Selasa 19 Dec 2017 13:55 WIB

Pekerja Pabrik Garmen Ketakutan Saat Hamil, Ini Alasannya

Rep: Zahrotul Oktaviani/ Red: Nur Aini
Konferensi pers launching hasil penelitian Perempuan Mahardhika tentang Tempat Kerja (Pabrik) Belum Menjadi Ruang Aman Bagi Buruh Hamil di Gedung LBH, Jakarta (19/12). Riset dilakukan di dalam KBN Cakung, Jakarta Utara.
Foto: Republika/Zahrotul Oktaviani
Konferensi pers launching hasil penelitian Perempuan Mahardhika tentang Tempat Kerja (Pabrik) Belum Menjadi Ruang Aman Bagi Buruh Hamil di Gedung LBH, Jakarta (19/12).

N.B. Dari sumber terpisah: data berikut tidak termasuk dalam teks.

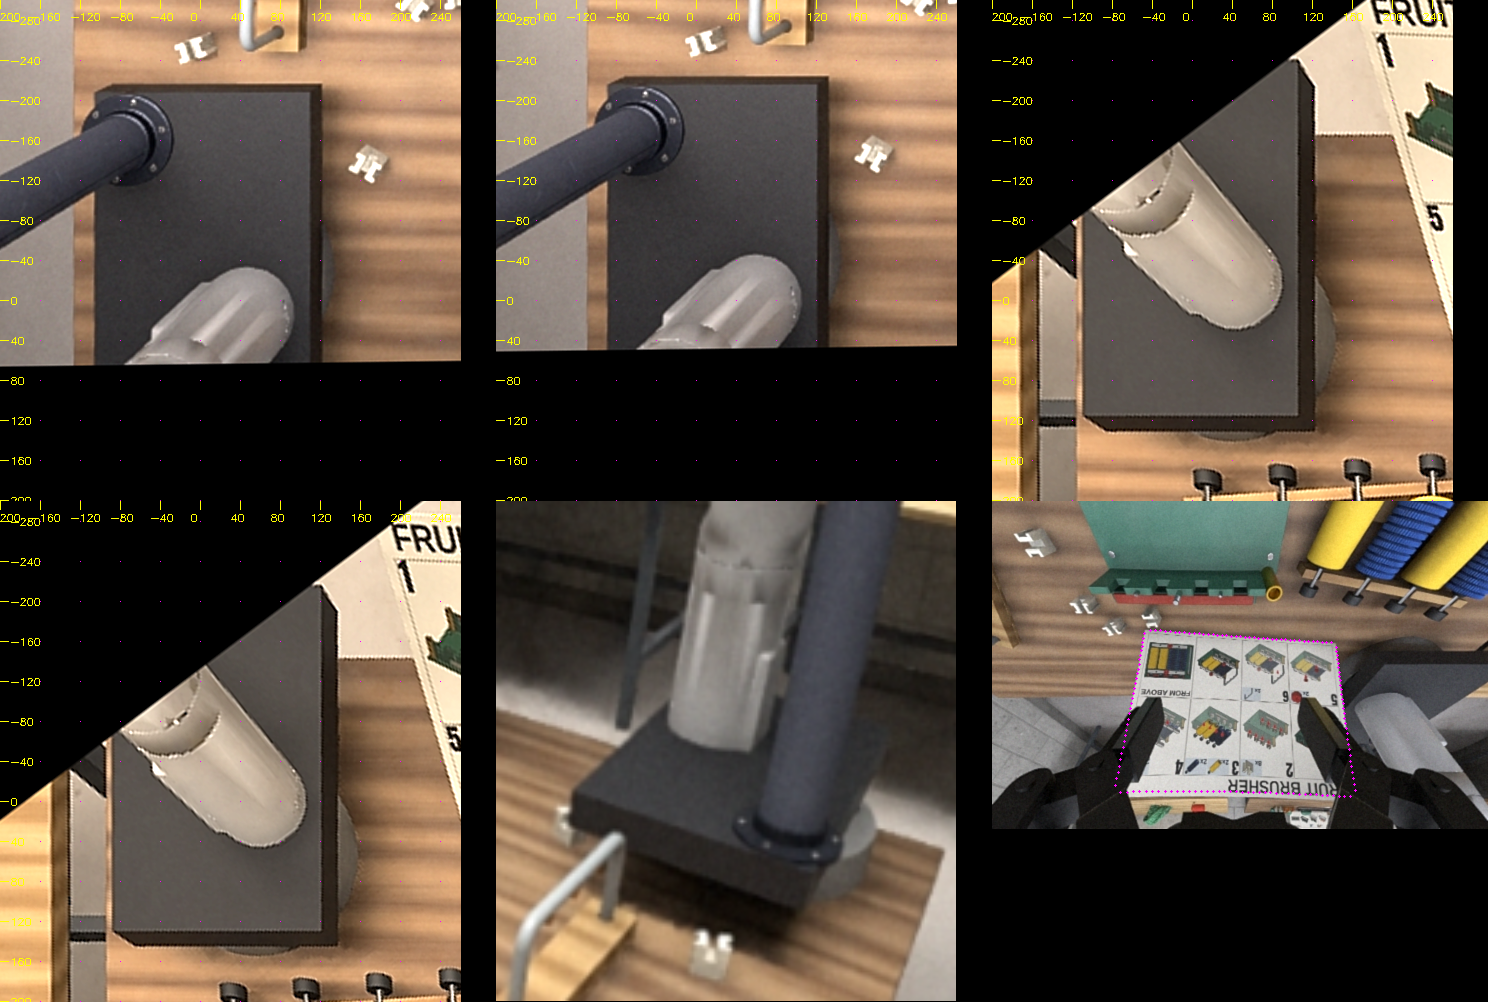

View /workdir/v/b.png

Riset dilakukan di dalam KBN Cakung, Jakarta Utara.

REPUBLIKA.CO.ID, JAKARTA -- Komite Nasional Perempuan Mahardhika menemukan separuh dari pekerja garmen perempuan ketakutan untuk hamil. Hal itu berdasarkan riset tentang kekerasan berbasis gender yang dilakukan di KBN Cakung, Jakarta Utara dari bulan Agustus 2017 selama empat bulan.

Koordinator Program Penelitian Perempuan Mahardhika Vivi Widyawati menyatakan sebanyak 80 persen tenaga kerja industri garmen adalah perempuan. Dari total 773 responden, sebanyak 118 buruh perempuan pernah dan sedang hamil dalam kurun waktu 2015 hingga 2017.

"Penelitian ini melibatkan 118 buruh garmen perempuan dengan spesifikasi 25 orang sedang hamil, 13 diantaranya berstatus kerja kontrak, dan 93 orang sisanya pernah hamil di tahun 2015 hingga 2017 di KBN Cakung," ujar Vivi di Gedung LBH, Jalan Pangeran Diponegoro, Menteng, Jakarta, Selasa (19/12).

Dari 118 responden tersebut sebanyak 50 persen atau 59 koresponden menyatakan kecemasannya atau rasa takutnya ketika mereka sadar sedang dalam kondisi hamil. Jumlah koresponden yang sama mereka menyatakan takut akan keguguran. Ada tiga hal yang menjadi penyebab tempat kerja atau pabrik belum bisa dikatakan aman bagi buruh wanita yang sedang hamil, di antaranya takut penghasilan berkurang, takut kehilangan pekerjaan, dan takut akan keguguran.